The new style of social anthropology, introduced in the 1930s by the teachings of *A.R.Radcliffe-Brown and *B.Malinowski, soon began to affect the type of ethnographic research conducted in East Africa, especially its emphasis on social institutions. This trend was also greatly influenced by the fieldwork of †E.E.Evans-Pritchard in the neighbouring southern Sudan among the Bantu Zande and the *Nilotic Nuer.
It is within this general context that †Jomo Kenyatta’s monograph on the Kikuyu, Facing Mount Kenya (1938), should be specially mentioned. In his introduction, Malinowski testified to Kenyatta’s competence as a trained anthropologist and to the excellence of his work. Malinowski’s words were not mere pleasantries, but a clear statement of the need for professional training as a basic requirement for ethnographic research (Malinowski in Kenyatta 1938:viii). Of course Kenyatta displayed his own bias in writing, as he put it, ‘for the benefit both of Europeans and of those Africans who have been detached from their tribal life’ (Kenyatta 1938:xvi) and in defence of the land claims of his countrymen. This may at once justify the emotional passages in his writing, and also explain the freshness of his insider’s account. Though Kenyatta was involved in the political struggle for independence in Kenya, and went on to become the President of the new republic, his monograph remains the best record of traditional Kikuyu society.
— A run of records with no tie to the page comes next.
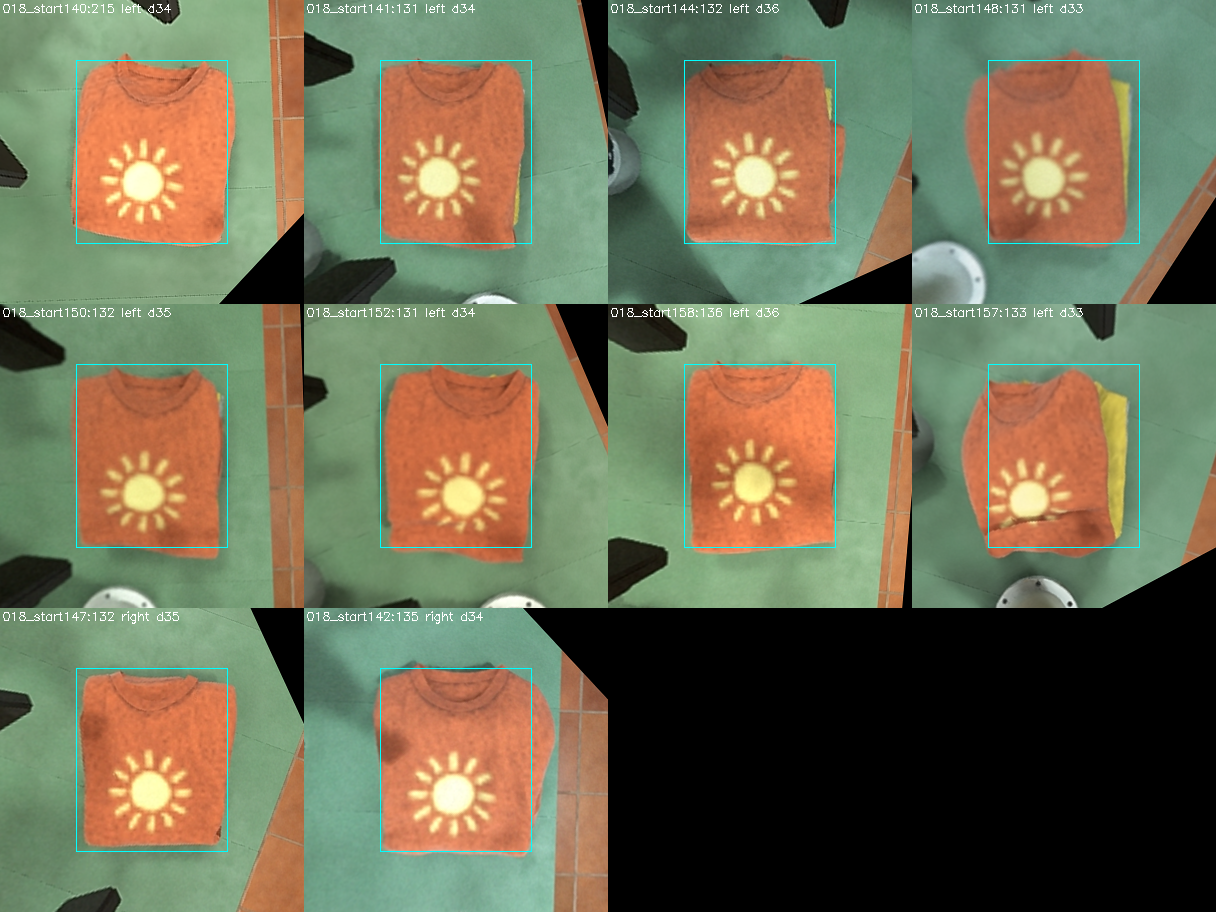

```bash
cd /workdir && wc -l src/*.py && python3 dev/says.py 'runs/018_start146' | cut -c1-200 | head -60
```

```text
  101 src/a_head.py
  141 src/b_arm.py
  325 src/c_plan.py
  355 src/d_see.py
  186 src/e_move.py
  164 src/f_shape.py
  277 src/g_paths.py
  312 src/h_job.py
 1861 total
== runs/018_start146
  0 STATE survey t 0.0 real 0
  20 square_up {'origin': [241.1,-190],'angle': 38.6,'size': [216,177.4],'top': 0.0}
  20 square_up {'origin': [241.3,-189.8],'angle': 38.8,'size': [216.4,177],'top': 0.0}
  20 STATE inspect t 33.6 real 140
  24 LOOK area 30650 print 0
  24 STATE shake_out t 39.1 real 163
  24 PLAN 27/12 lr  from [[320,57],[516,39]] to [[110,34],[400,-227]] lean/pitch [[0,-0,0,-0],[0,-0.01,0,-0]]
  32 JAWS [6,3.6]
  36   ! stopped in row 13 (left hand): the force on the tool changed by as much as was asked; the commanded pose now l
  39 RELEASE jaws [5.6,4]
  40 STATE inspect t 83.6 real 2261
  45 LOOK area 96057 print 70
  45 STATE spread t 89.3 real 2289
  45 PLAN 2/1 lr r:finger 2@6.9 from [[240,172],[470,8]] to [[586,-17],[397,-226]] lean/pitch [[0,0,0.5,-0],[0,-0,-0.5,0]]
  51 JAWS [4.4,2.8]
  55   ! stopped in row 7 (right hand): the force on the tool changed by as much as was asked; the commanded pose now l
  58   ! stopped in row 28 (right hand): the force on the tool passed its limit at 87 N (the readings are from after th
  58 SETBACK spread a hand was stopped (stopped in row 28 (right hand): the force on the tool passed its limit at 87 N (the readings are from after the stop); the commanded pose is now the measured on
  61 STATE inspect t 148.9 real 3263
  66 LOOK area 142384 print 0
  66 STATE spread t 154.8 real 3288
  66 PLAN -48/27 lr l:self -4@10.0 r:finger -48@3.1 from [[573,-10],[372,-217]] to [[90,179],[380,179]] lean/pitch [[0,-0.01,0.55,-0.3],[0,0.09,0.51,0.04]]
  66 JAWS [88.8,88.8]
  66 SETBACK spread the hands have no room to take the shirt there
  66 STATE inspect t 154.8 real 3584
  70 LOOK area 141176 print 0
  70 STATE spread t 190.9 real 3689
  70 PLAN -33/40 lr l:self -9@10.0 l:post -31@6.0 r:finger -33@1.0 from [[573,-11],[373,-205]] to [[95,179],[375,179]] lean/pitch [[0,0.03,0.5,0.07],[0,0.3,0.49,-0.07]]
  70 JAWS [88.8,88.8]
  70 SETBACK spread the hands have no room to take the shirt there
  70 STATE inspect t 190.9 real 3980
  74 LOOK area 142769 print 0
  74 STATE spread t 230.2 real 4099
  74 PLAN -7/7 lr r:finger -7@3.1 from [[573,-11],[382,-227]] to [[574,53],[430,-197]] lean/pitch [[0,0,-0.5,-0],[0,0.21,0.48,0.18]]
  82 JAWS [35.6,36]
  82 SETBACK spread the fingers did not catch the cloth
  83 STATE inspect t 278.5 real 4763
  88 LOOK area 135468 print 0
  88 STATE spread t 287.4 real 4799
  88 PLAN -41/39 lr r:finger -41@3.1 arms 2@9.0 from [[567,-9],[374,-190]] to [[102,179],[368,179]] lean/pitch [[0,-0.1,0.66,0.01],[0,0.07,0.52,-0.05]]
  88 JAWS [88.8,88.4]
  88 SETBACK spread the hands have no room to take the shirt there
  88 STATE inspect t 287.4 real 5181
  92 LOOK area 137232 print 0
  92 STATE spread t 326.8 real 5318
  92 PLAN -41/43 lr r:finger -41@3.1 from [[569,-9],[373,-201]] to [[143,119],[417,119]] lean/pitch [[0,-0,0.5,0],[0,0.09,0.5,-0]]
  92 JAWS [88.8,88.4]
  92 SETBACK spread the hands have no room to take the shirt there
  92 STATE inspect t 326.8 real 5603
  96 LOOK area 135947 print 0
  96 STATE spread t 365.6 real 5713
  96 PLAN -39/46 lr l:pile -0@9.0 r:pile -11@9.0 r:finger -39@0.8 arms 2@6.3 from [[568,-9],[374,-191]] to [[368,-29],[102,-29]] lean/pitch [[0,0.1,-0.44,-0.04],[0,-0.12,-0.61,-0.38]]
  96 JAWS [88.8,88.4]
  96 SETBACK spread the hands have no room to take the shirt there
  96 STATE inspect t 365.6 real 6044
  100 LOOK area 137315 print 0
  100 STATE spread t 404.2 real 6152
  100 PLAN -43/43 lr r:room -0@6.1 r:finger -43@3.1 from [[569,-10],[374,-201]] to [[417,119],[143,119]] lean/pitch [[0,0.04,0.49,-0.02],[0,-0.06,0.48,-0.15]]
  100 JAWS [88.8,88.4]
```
Evans-Pritchard’s influence is made evident in his introduction to †Peristiany’s monograph on the social institutions of the Kipsigis in which he makes two points: firstly ‘that the Kipsigis have a political system’, and secondly ‘that the †age-set system of the Kipsigis has a very political importance’ (Evans-Pritchard 1939:xxiii, xxxi). In the following years these two aspects of East African societies were prominent in anthropological research, especially in Kenya and Tanzania where most societies were based on stateless and decentralized systems. This kind of social organization had been mapped out by †Meyer Fortes and Evans-Pritchard, the editors of African Political Systems (1940): out of the eight essays, five were related to African kingdoms, three to stateless and segmentary societies. East Africa was represented by the kingdom of Ankole in Uganda (Oberge in Fortes and Evans-Pritchard 1940) and by the stateless society of the Logoli, one group of the then so-called Bantu Kavirondo, now called Luyia (Wagner in Fortes and Evans-Pritchard 1940). The Ankole were one link in the chain of the Great Lakes kingdoms of Buganda, Rwanda and Burundi. The efficient bureaucracy of these kingdoms, and the majesty of their kings, had provoked such great admiration among early European observers that they became seen in an idealized way—‘fetishized’ according to one modern commentator (Chrétien 1985:1,368)-as heirs of a mythical empire believed by the Europeans to have been founded by the Bacwezi, supposedly a superior race of ‘whitish’ immigrants. This historical invention was readily endorsed by the standard handbooks of East African history.